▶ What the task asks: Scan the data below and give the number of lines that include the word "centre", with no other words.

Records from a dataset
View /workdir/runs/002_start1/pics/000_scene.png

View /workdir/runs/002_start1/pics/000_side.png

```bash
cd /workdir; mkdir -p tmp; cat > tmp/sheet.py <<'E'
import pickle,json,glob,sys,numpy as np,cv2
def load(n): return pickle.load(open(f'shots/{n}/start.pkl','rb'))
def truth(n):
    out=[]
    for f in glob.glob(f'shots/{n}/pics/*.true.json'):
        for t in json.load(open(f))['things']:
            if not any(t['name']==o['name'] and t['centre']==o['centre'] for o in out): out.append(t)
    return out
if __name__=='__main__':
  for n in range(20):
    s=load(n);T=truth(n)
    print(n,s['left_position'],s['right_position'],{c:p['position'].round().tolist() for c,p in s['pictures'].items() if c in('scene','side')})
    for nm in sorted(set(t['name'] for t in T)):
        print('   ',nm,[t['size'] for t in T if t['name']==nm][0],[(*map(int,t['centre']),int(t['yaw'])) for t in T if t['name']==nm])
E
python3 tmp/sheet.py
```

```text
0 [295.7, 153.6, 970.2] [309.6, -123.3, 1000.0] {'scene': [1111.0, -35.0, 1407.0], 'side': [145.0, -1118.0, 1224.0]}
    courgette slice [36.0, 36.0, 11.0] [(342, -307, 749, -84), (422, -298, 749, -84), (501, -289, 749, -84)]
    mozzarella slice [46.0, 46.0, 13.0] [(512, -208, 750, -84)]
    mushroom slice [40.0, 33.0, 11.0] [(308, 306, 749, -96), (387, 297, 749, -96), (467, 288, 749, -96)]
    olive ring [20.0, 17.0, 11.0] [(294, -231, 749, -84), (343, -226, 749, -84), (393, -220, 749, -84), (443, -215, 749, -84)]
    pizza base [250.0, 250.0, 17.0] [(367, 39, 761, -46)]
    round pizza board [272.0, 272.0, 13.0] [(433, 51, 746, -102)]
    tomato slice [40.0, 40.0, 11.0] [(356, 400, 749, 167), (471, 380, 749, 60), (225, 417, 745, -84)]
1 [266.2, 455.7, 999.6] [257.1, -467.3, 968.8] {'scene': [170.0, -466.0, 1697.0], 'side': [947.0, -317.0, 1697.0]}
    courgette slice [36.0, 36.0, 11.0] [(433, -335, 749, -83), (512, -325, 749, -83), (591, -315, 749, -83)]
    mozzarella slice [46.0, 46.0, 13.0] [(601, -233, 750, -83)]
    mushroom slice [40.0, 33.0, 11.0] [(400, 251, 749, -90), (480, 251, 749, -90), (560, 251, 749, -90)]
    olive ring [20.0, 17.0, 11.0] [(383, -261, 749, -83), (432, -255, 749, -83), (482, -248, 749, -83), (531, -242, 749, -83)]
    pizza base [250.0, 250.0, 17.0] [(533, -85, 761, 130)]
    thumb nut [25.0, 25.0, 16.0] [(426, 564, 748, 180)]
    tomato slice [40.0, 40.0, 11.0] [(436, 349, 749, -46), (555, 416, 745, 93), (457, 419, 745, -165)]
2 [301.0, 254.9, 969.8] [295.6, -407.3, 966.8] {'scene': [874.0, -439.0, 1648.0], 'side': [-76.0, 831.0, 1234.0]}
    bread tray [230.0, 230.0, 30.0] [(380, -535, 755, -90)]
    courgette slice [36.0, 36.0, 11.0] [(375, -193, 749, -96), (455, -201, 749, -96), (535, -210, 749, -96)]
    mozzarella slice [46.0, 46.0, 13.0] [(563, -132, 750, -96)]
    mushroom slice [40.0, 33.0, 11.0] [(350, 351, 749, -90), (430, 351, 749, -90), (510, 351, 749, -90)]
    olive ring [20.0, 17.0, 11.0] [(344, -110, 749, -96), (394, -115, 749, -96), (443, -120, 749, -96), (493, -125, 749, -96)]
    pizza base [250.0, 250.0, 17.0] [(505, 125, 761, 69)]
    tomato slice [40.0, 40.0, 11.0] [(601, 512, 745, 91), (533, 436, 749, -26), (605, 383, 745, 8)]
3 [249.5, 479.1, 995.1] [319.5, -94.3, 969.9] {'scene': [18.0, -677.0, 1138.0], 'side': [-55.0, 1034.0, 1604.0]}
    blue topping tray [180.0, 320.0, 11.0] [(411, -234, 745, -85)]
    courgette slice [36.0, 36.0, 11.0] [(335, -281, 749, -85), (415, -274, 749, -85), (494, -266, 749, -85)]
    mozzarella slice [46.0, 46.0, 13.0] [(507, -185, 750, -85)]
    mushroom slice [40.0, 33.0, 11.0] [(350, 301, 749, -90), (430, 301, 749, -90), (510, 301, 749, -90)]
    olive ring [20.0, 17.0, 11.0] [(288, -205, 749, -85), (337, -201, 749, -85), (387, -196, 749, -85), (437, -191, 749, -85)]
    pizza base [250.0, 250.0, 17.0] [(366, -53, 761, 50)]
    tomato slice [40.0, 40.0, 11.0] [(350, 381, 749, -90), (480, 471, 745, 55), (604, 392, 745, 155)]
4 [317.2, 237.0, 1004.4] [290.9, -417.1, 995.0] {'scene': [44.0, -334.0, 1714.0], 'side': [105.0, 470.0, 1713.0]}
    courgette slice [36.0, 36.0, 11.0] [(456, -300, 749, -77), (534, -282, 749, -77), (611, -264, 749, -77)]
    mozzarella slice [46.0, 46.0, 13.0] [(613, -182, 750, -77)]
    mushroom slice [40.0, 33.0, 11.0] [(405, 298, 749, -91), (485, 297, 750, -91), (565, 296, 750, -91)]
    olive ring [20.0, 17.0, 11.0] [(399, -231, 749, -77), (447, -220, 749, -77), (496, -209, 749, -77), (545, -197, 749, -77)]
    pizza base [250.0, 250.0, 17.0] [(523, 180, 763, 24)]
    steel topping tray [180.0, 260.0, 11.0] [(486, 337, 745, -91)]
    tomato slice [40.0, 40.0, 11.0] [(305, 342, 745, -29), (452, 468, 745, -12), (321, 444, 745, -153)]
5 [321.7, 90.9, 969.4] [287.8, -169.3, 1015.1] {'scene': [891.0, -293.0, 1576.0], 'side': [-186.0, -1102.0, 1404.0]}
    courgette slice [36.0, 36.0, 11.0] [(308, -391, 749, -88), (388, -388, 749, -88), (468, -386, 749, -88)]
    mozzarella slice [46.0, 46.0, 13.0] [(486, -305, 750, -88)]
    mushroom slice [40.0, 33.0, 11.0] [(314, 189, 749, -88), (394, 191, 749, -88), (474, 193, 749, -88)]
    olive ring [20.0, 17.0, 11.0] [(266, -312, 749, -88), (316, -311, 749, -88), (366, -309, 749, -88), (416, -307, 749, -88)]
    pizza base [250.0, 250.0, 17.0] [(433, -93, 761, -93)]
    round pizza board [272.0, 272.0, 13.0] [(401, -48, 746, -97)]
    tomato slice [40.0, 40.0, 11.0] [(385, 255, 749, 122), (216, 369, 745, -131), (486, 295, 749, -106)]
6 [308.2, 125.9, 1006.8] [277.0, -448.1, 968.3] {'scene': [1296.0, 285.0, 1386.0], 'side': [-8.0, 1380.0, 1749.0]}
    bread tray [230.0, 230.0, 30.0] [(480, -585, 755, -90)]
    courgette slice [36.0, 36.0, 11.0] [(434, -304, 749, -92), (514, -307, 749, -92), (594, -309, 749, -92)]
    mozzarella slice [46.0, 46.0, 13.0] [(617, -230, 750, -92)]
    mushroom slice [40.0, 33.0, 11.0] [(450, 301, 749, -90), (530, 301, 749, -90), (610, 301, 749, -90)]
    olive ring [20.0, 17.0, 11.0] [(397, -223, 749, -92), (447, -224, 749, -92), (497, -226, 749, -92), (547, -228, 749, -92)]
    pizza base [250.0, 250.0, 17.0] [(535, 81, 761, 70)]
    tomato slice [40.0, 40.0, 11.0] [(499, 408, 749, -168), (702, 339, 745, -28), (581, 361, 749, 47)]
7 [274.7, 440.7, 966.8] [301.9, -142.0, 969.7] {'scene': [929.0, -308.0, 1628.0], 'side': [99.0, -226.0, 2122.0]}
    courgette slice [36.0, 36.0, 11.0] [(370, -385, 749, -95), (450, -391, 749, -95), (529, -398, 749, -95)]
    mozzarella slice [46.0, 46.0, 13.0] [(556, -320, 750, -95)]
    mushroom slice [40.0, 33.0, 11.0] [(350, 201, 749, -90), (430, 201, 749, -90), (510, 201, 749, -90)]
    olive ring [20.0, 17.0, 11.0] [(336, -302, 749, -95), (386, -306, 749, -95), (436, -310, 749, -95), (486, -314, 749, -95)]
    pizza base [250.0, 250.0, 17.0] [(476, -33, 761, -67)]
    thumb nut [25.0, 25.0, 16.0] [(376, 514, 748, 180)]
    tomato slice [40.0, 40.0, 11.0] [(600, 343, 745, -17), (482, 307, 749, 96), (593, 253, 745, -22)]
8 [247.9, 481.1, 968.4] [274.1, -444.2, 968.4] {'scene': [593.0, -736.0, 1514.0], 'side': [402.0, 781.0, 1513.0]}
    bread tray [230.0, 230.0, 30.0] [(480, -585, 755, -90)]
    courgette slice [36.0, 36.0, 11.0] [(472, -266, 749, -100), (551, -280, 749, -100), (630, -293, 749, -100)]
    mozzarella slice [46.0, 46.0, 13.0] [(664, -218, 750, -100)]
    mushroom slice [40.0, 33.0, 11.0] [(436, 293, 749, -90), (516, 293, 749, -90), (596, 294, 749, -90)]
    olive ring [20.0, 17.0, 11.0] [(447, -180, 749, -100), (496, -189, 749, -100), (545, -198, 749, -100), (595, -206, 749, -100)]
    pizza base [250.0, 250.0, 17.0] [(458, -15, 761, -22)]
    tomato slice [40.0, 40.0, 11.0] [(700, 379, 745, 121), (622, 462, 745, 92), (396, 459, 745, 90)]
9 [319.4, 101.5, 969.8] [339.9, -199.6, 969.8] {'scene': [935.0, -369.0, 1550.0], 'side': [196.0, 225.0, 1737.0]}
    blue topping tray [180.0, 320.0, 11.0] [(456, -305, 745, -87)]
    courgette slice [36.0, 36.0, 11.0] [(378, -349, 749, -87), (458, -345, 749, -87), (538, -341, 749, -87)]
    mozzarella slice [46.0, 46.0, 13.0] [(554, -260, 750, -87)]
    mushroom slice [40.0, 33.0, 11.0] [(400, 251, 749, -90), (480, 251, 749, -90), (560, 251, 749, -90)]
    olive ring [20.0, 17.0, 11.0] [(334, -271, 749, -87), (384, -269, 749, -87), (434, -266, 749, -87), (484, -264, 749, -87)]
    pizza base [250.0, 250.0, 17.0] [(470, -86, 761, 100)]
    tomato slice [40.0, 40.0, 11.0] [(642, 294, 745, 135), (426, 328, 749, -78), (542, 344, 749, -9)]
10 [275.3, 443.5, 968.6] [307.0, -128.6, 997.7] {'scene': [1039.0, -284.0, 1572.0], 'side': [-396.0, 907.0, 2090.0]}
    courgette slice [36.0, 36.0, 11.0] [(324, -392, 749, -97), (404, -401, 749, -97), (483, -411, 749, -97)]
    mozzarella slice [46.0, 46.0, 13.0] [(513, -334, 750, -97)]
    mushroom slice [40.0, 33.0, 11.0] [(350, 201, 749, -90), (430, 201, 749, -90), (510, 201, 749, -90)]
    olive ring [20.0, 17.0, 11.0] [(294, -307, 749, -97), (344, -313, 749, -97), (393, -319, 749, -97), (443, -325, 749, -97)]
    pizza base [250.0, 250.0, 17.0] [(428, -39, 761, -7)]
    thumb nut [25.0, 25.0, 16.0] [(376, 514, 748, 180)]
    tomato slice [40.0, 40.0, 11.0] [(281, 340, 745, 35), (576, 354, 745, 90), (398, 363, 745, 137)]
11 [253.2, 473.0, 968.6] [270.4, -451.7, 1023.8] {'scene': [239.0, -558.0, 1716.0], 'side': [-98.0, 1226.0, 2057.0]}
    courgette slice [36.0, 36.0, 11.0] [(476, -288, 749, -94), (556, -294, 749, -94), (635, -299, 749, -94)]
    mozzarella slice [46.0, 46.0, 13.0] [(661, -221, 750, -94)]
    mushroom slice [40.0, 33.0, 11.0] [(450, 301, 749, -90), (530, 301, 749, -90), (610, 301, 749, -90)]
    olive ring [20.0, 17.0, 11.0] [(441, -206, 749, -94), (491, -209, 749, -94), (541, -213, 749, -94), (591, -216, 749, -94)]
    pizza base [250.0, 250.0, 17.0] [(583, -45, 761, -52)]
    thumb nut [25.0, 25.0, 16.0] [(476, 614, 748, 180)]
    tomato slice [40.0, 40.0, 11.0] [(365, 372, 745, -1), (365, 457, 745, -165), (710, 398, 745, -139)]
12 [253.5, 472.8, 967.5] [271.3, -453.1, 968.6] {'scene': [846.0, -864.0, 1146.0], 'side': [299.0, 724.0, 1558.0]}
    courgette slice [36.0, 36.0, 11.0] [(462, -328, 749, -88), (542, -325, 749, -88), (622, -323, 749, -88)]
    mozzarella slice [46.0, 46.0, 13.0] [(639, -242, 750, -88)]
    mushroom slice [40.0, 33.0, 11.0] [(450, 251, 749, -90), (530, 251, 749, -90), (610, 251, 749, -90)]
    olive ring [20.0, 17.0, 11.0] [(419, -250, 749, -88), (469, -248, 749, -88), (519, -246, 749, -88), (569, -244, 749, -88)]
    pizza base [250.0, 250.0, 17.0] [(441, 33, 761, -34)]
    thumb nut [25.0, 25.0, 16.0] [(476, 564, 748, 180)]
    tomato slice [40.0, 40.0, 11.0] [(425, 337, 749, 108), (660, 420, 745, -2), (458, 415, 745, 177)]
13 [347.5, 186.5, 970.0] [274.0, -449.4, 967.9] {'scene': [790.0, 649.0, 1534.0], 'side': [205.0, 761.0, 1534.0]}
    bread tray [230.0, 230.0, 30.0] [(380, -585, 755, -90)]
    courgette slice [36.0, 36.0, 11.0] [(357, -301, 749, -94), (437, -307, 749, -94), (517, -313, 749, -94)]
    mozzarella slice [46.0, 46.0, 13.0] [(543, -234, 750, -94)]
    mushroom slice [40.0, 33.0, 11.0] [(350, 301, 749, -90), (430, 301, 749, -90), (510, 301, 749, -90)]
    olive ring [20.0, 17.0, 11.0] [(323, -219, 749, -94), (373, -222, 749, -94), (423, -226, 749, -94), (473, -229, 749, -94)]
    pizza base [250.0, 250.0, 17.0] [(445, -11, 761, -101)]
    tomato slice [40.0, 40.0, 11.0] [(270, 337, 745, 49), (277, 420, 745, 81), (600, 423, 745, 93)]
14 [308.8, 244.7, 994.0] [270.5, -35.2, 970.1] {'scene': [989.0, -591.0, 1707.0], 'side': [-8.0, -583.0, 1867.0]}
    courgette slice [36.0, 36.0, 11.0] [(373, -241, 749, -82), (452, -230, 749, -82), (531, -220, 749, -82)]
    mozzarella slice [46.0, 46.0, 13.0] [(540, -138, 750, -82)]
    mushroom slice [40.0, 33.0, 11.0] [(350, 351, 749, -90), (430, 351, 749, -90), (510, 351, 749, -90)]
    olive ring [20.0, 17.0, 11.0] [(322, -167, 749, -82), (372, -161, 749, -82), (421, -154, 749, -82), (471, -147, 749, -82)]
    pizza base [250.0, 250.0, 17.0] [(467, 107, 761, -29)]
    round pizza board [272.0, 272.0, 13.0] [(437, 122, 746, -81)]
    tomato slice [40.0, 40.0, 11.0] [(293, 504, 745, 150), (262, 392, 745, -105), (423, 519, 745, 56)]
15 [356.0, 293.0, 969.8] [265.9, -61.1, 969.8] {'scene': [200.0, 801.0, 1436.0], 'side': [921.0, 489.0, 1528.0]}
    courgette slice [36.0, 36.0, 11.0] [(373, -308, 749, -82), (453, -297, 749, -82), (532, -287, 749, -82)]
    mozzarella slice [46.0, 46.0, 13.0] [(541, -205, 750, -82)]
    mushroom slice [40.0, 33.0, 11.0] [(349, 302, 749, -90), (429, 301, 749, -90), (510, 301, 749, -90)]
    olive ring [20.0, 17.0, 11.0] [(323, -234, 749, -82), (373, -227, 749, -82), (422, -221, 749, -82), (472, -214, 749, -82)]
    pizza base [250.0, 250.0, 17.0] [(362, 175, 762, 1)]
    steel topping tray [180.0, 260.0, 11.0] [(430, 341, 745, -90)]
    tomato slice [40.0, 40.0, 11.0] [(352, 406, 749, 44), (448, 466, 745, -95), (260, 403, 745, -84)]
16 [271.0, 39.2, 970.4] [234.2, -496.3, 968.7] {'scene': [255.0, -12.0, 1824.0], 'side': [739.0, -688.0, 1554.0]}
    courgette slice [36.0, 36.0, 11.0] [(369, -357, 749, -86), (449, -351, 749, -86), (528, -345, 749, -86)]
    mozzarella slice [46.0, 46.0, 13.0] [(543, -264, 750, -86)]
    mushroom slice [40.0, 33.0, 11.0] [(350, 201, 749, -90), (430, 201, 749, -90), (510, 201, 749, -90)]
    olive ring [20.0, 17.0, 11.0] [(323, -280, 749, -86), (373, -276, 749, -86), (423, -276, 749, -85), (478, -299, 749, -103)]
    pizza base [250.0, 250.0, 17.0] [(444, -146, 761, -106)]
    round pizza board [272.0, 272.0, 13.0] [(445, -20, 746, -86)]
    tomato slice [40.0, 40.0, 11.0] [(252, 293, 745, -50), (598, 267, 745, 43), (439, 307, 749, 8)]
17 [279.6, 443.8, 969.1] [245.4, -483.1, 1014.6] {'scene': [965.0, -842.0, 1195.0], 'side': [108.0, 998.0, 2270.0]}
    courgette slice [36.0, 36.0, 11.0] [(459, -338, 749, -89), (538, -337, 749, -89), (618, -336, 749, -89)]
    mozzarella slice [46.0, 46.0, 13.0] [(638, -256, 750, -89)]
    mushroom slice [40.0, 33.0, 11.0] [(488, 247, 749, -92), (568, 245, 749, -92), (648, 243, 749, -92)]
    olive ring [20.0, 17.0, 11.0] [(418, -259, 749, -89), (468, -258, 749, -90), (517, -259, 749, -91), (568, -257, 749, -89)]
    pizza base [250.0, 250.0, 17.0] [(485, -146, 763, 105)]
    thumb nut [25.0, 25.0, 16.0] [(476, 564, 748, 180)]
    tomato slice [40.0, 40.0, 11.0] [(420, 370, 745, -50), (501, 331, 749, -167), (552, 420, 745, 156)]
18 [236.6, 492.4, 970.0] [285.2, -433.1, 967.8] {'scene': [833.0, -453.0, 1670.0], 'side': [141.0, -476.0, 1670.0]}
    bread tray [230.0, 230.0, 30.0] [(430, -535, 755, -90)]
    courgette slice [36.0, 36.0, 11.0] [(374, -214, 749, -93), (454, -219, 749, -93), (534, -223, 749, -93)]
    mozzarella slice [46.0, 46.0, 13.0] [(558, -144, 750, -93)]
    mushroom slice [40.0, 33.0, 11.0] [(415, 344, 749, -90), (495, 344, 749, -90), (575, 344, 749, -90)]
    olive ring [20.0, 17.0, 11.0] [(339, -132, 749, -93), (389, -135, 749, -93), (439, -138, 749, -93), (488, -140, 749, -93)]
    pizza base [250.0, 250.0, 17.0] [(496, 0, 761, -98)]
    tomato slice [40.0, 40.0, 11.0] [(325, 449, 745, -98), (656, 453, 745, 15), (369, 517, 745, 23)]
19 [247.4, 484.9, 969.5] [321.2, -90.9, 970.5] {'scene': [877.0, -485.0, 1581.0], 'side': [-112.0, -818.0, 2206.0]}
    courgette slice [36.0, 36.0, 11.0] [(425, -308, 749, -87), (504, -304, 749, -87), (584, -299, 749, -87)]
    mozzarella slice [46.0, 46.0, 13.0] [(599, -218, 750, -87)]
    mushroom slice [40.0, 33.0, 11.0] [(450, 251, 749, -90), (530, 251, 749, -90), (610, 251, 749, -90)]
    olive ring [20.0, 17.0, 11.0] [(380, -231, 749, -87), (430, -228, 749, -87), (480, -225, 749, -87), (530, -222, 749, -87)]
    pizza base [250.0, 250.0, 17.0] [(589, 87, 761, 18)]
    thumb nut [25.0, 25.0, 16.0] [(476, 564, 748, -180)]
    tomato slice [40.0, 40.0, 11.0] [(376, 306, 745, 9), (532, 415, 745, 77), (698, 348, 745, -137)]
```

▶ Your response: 2